Mortgage Rates: Waiting for New Guidance

A scary setback early in the week had us on the edge of our seats but home loan
borrowing costs managed to recover thanks to a “flight to safety” in the bond market. This helped mortgage rates end the week near the same levels they closed at last Friday.

A “flight to safety” happens when investors are nervous about owning
risky assets like stocks, but do not want to miss out on earning a
return on their funds, so they allocate their money into risk-free
government guaranteed U.S Treasury debt to provide a safe-haven and an
investment return. As benchmark Treasury yields fall on “flight to
safety” buyer demand, prices of mortgage-backed securities move higher
in unison. This allows lenders to reprice their rate sheets for the
better and gives originators an opportunity to offer fence-sitting
borrowers lower mortgage rates or more competitive closing costs.

In the chart of Consumer Rate Quotes below, if the line is moving up, closing costs are rising.  If the line is moving lower, costs are
getting cheaper.
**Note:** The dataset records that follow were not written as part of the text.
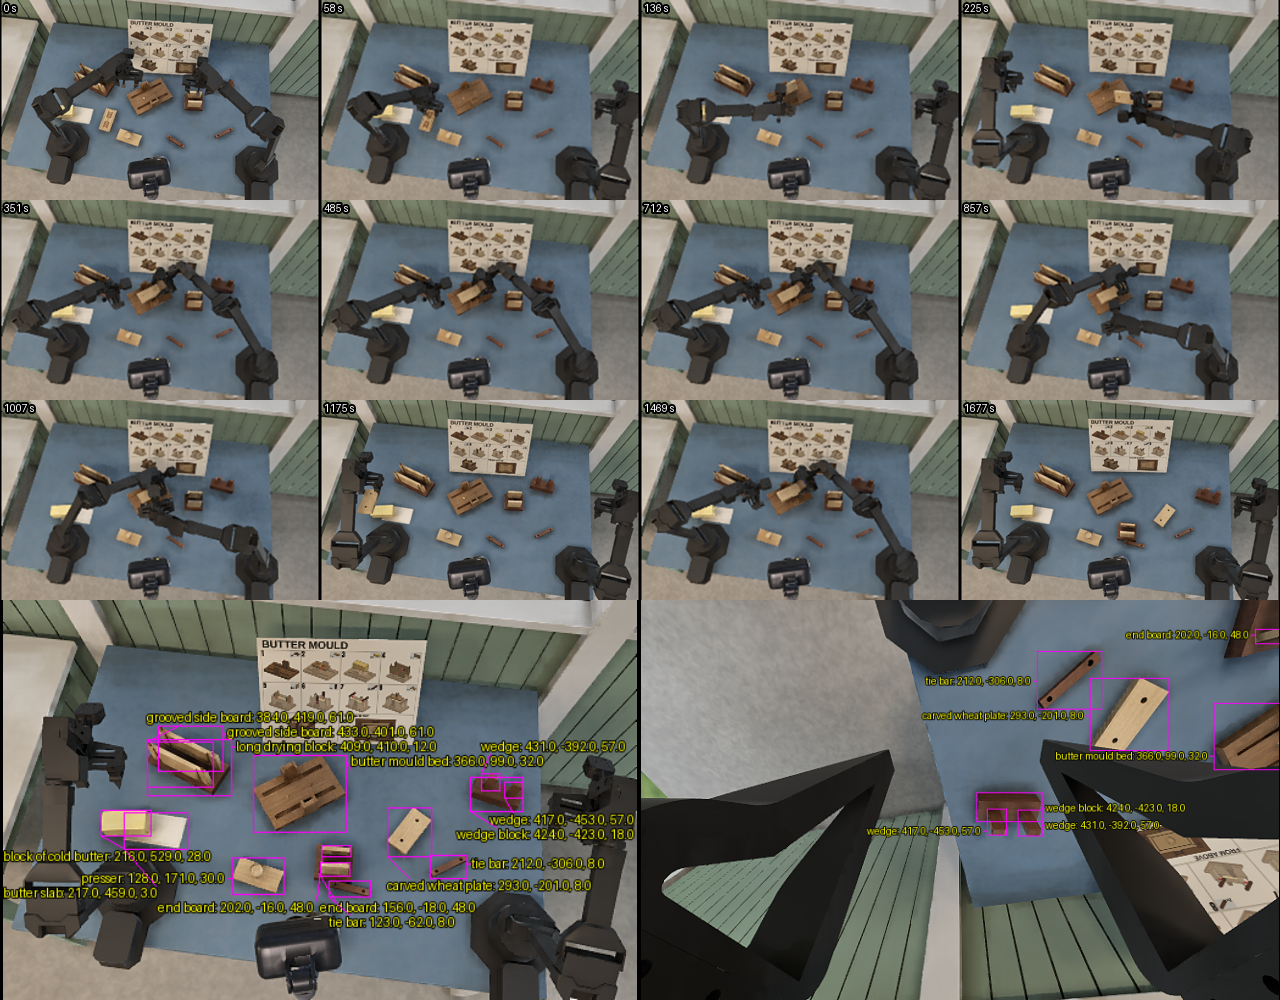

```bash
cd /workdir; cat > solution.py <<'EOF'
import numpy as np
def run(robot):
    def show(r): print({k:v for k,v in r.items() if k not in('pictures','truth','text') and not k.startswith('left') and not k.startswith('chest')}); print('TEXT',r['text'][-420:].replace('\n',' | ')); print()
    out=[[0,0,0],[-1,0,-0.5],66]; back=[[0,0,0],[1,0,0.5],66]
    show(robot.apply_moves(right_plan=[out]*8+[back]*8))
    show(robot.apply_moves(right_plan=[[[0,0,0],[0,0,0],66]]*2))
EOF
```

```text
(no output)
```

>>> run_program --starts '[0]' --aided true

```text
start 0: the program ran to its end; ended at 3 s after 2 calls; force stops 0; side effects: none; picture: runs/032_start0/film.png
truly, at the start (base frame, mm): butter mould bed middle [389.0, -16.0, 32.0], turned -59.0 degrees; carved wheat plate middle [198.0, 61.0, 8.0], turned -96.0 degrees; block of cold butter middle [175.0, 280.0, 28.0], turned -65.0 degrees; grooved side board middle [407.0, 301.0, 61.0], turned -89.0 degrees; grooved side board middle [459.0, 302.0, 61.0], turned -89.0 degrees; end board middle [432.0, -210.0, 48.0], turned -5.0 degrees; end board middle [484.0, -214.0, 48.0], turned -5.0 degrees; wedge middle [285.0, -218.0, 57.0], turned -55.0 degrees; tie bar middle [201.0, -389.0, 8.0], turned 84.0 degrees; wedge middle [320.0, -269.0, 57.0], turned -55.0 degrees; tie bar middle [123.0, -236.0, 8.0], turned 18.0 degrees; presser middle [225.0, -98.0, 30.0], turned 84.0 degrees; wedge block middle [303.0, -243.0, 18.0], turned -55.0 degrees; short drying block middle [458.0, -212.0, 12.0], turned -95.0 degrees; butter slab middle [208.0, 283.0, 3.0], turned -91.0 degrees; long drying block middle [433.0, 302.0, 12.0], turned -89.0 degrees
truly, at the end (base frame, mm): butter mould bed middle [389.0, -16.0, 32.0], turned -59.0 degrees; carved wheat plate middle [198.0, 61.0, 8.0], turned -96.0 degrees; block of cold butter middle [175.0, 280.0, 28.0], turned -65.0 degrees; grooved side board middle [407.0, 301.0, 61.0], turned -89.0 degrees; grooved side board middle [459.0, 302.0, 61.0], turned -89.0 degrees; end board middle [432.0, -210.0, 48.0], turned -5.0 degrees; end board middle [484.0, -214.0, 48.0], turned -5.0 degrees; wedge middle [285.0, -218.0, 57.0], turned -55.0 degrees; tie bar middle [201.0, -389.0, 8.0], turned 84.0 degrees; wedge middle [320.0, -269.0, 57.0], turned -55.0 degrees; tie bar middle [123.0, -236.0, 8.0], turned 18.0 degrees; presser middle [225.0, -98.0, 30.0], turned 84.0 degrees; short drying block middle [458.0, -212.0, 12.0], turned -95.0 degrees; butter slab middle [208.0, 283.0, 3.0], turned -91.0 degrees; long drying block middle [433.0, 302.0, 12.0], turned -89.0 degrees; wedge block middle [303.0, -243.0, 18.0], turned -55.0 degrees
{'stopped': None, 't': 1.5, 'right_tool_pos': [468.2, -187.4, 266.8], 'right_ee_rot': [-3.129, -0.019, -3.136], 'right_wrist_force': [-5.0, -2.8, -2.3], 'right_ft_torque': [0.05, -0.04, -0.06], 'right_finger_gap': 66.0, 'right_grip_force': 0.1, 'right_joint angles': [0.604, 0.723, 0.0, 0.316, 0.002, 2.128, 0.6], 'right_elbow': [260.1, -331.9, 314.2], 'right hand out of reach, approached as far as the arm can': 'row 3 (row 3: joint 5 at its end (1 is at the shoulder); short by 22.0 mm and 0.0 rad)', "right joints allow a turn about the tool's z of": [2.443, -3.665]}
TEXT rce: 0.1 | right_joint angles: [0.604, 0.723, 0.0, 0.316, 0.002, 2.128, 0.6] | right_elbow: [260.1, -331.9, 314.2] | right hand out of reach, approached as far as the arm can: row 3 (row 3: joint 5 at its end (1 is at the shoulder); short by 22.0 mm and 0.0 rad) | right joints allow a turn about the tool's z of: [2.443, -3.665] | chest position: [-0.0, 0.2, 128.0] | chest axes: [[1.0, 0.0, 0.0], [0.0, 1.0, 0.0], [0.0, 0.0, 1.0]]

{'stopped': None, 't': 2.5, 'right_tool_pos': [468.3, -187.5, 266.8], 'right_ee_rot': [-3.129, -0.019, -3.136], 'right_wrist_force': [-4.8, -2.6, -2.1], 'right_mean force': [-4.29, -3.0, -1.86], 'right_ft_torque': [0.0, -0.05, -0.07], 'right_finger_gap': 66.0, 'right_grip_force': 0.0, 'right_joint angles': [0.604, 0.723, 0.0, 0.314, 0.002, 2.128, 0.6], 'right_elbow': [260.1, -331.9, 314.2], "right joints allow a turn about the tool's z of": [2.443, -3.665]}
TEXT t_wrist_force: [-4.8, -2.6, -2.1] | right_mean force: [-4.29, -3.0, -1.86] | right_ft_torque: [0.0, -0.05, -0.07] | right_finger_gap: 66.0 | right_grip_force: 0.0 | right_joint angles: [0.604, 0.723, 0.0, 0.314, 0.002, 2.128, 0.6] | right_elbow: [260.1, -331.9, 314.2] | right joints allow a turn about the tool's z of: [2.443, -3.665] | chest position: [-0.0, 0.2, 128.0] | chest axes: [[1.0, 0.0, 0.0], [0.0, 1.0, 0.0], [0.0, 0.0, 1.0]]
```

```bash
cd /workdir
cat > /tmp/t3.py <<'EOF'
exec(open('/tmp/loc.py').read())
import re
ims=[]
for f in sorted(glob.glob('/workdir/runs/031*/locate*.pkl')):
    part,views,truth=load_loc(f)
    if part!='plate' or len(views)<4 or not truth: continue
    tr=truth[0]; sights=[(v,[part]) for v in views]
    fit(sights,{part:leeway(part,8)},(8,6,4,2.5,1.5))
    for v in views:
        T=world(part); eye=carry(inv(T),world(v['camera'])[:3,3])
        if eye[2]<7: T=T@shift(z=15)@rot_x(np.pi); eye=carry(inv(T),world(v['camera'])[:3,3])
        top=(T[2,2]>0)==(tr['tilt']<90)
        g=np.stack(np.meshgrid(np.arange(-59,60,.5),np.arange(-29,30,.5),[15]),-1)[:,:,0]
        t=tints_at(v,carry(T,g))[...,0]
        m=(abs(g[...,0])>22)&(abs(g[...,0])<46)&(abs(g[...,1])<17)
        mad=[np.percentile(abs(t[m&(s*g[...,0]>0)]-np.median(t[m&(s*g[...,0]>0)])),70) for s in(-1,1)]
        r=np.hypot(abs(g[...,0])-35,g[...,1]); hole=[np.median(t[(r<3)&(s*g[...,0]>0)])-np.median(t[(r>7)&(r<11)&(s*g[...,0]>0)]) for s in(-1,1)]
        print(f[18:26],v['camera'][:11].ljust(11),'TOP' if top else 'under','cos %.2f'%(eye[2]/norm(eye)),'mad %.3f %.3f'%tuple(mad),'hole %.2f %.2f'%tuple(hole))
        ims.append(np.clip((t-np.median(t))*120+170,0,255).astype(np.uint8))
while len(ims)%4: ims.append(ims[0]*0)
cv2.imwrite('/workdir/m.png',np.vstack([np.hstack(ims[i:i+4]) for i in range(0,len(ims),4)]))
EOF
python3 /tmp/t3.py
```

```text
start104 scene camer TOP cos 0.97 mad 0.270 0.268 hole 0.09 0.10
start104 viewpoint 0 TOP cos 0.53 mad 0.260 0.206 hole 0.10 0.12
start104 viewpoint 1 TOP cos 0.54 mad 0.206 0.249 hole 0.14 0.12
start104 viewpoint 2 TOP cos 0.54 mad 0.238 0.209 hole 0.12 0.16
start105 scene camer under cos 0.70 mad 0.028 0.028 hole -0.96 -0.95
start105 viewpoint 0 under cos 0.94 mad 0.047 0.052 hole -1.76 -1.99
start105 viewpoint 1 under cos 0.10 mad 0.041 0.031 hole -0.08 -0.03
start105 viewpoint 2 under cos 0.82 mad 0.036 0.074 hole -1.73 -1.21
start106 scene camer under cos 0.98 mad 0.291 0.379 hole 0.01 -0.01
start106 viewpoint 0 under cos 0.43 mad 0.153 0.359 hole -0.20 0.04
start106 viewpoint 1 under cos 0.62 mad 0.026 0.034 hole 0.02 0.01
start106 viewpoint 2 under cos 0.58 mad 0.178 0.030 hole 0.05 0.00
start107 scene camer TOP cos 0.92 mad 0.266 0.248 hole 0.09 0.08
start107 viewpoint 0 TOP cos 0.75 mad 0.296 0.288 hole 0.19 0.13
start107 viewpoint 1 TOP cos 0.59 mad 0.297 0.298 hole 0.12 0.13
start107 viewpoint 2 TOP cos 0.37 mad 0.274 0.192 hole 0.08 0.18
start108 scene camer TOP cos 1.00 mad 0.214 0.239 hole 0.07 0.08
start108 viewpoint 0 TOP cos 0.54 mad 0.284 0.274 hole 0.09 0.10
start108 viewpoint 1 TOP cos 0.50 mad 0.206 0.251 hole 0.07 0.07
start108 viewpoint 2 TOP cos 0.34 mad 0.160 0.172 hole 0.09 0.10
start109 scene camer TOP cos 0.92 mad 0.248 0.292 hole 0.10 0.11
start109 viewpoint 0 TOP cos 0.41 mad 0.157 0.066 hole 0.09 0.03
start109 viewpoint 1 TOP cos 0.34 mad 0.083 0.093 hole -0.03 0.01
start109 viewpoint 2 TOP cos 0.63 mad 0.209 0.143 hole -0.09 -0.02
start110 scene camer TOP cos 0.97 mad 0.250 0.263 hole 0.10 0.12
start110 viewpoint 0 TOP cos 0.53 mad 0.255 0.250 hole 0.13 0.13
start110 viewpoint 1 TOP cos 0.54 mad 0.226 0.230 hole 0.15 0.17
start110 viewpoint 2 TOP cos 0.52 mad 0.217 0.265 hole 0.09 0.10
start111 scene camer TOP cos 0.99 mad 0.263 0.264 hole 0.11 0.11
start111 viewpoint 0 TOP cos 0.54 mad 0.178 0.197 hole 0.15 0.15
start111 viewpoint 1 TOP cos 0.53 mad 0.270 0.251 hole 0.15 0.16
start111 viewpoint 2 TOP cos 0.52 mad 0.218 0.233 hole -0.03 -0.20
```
Sideways mortgage rate behavior followed by an abrupt drop followed
by another spell of mostly sideways activity can be seen when looking closer at the chart . More recently however a slight uptrend is noticeable, this is the “scary setback” we referenced above. Costs have however corrected from that slight spike.   Loan pricing is not as aggressive as it was on June 3rd (best day to
lock all year so far), but we’re getting closer to those levels again…


The chart above
compares the average origination costs (as a percentage of loan amount)
for several available mortgage note rates as quoted by the five major
lenders. Each line represents a different 30 year fixed mortgage note
rate.  The numbers on the right vertical axis are the origination
closing costs, as a percentage of your loan amount, that a borrower
would be required to pay in order to close on that note rate. If the
note rate graph line is below the 0.00% marker, the consumer may
potentially receive closing cost help from their lender in the form of a
lender credits. If the note rate line is above the 0.00% marker, the
consumer should expect to pay additional points at the closing table to
cover permanent buydown costs and origination fees. PLEASE SEE OUR
MORTGAGE RATE DISCLAIMER BELOW

 

CURRENT MARKET: The “Best
Execution” conventional 30-year fixed mortgage rate is 4.50%. Some
lenders may be quoting 4.50% with increased closing
costs in the form of origination fees. Some lenders may also be quoting
4.375%, but those offers will definitely carry additional closing
costs.  These costs could be worth it to
applicants who plan to keep their new mortgage outstanding for long
enough to
breakeven on the extra upfront costs.  On FHA/VA 30 year fixed “Best
Execution”  is 4.25%.  15 year fixed conventional loans are best
priced at 3.75%. Five year ARMs are best priced at 3.125% but the ARM
market is
more stratified and there is more variation in what will be
“Best-Execution” depending on your individual scenario. 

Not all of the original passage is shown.